Particularly in the context
of blood pressure abnormalities and so forth. The data on coronary disease looks negative.
There's no increased risk, from what we see, of people having sickle trait as determined
by genomic analysis and the incidents and prevalence of coronary disease. The Jackson
Heart Study has participated in a lot of consortia that have had some major I think impact on
understanding of the you know of the human genome. Of revising some of the things that
we have taken for granted in terms of what the human genome consists of, of what other
earlier work has shown us and I think it will continue. But to give you the best answer
to your question, I need one of my geneticists to come and talk. Dr. Valentine:
Great, thank you very much. Herman Taylor:
Thank you. Calvin Troy:
Doctor Taylor thank you for the talk. Calvin Troy [spelled phonetically] from the National
Institute of Minority Health and Disparity. Herman Taylor:
Yes. Calvin Troy:
Interested in your research, in particular your analysis on the neighborhood characteristics. Herman Taylor:
Yes. Calvin Troy:
And I know that you matched the median household income of those neighborhood to select the
resilient and the at-risk neighborhood.
Will you be able to look at how the socioeconomic
precision of the participant relative to the median household income and see their health
outcome? Because I mean, your talk is about heterogeneity, even within the census tract
there may be heterogeneity in the socioeconomic position, which can predict their health outcome. Herman Taylor:
It's an important point. And the increased precision and other aspects of socioeconomic
position you know being able to make that case, a lot of that will depend on the subsequent
interviews that we do face to face. But your point is well taken. There is heterogeneity
and until we sort out some of those challenges in the contextual data we have to be fairly
reserved in our conclusions. I think we'll be able to see things a little bit more definitely,
again still quite — this is very exploratory, right. But we’ll have some more solid answers
when we look at issues of inflammation, oxidative stress, and some of the molecular parameters,
as we continue this study.
What I really want to emphasis is that we've
got to do this. You know the opening sort of salvo in this new effort to understand
resilience has to be taken. And I think what we're going to wind up at the end of this
study is with a whole bunch of questions. I think there will be very few answers. But
I think our questioning will be more precise and will set the stage for what we do next.

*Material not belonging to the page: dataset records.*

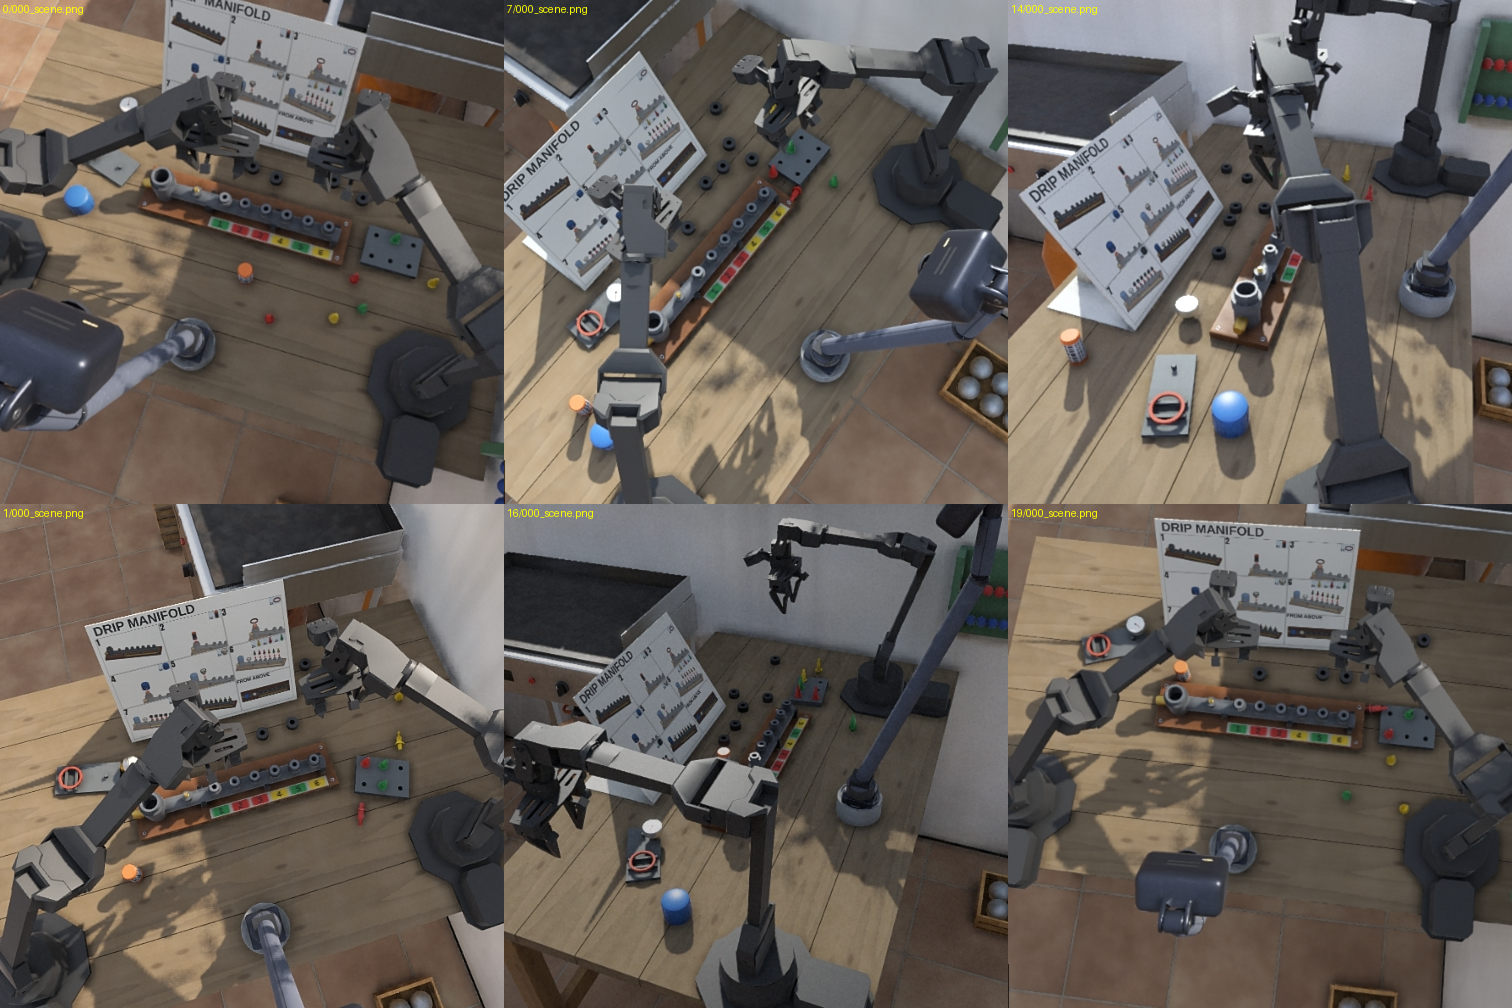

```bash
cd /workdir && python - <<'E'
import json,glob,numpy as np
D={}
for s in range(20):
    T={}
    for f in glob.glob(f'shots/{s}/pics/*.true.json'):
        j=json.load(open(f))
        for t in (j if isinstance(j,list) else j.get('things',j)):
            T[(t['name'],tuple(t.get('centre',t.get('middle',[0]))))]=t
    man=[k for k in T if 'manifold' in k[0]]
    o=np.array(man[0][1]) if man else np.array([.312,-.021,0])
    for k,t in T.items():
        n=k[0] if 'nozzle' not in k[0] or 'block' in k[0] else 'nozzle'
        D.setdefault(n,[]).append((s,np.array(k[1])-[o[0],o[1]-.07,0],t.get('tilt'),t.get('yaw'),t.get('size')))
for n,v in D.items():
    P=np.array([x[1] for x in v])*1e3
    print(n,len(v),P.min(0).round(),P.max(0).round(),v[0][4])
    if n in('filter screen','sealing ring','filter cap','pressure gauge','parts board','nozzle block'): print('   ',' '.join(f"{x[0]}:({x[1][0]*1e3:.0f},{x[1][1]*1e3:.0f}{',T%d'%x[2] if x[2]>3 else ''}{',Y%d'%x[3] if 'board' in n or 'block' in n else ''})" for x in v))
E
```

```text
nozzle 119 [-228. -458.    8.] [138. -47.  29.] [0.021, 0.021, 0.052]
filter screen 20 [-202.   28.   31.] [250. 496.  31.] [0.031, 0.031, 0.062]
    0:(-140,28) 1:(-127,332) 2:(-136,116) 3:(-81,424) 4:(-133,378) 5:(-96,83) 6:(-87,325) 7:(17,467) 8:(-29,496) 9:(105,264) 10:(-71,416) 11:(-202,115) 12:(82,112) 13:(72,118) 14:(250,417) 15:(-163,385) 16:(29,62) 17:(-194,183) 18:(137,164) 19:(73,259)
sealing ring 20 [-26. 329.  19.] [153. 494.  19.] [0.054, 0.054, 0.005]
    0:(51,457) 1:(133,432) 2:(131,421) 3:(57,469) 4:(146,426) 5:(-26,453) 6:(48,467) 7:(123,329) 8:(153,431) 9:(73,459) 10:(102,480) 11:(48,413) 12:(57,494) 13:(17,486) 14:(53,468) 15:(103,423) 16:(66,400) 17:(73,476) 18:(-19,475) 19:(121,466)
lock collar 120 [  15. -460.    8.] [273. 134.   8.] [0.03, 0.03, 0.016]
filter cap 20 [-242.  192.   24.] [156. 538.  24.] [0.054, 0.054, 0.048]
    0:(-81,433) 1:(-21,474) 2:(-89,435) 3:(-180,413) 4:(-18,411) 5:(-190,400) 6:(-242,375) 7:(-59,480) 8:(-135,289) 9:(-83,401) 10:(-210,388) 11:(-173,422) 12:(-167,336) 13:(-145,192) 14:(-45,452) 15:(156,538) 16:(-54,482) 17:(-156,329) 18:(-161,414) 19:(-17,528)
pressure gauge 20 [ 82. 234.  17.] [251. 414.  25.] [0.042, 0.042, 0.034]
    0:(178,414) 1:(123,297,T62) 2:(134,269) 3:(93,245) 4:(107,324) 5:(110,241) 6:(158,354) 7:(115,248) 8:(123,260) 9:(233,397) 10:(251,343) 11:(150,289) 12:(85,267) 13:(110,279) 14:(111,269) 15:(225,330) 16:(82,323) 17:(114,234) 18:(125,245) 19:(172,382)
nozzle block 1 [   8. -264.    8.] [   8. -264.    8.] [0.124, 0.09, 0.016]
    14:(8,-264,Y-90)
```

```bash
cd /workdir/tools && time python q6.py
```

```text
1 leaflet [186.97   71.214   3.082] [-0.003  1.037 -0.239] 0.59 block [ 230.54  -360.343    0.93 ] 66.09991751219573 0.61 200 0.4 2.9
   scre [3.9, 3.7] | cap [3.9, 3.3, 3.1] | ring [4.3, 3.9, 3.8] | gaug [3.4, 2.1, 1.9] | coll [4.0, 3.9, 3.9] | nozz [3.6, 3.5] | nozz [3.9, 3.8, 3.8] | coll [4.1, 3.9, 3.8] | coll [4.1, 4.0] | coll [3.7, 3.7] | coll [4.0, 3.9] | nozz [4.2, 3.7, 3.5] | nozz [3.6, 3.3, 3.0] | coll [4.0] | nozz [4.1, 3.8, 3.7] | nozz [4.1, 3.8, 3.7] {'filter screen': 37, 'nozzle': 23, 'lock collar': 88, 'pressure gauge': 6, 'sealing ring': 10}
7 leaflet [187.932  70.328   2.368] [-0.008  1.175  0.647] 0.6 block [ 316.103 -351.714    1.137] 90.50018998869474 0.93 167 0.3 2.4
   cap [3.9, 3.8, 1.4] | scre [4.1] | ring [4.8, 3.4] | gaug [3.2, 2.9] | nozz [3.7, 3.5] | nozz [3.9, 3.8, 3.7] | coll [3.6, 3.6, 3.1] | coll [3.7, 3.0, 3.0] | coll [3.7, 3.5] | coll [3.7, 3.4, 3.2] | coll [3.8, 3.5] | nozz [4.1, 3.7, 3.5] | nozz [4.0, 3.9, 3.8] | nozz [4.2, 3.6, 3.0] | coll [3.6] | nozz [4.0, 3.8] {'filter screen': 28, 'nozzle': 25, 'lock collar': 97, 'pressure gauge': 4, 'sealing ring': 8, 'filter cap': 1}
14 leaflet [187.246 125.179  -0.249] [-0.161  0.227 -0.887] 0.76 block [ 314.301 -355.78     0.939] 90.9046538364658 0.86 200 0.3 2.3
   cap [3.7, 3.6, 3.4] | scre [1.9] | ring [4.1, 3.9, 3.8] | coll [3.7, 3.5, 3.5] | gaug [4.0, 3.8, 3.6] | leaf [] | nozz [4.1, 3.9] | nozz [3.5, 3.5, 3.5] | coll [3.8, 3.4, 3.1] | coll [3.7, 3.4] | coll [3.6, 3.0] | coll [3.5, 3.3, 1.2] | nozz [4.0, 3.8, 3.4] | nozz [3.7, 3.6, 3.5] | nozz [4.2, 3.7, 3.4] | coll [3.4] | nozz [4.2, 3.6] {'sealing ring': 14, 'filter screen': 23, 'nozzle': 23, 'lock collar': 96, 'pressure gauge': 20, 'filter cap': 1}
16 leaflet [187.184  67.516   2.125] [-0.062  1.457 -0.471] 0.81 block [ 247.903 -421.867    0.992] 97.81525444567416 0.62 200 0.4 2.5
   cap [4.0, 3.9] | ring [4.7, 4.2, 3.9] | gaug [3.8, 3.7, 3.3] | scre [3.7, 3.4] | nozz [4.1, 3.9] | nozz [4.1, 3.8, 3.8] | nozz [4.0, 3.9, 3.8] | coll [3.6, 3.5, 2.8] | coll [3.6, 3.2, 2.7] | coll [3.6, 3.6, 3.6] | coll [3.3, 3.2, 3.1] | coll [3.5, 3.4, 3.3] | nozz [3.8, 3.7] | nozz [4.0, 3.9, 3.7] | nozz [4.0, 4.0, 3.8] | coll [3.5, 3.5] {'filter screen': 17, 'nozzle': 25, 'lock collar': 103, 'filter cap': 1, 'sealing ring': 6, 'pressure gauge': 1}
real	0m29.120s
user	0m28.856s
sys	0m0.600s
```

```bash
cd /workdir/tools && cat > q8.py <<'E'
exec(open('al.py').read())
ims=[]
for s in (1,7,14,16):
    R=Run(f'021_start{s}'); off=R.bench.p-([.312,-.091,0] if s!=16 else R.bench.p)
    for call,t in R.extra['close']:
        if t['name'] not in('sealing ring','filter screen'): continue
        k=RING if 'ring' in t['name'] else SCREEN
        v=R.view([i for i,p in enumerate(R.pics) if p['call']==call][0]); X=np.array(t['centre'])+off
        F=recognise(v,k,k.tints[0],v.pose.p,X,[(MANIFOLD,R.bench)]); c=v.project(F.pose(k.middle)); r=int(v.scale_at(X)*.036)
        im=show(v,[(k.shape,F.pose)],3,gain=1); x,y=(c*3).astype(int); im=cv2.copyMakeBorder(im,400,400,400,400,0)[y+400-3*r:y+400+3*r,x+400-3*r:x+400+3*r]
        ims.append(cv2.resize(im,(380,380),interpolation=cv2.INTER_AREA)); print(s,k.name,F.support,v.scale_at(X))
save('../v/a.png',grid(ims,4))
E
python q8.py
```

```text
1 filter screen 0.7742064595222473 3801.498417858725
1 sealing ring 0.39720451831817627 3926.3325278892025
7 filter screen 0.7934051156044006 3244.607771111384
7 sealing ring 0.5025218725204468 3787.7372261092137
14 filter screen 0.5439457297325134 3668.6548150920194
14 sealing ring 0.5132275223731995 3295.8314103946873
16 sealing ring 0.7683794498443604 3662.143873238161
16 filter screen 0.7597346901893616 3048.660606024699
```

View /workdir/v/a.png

And I invite — I had my e-mail address on one of the slides.
Do we still have IT? I
invite these questions and they will be discussed in our meetings. So, I want to be sure that
if you have thoughts or questions about what was presented here or about anything in this
topic in general I really would like to hear from you. So, I'll just tell you it's HTaylor@msm
— [laughter] — as in Morehouse School of Medicine.edu.
[email protected]. And I'll I welcome your questions. You might put in the subject line "Lecture
Series" that would help me know what it's about. LeShawndra Price:
So, please join me in thanking Doctor Taylor. [applause] [end of transcript].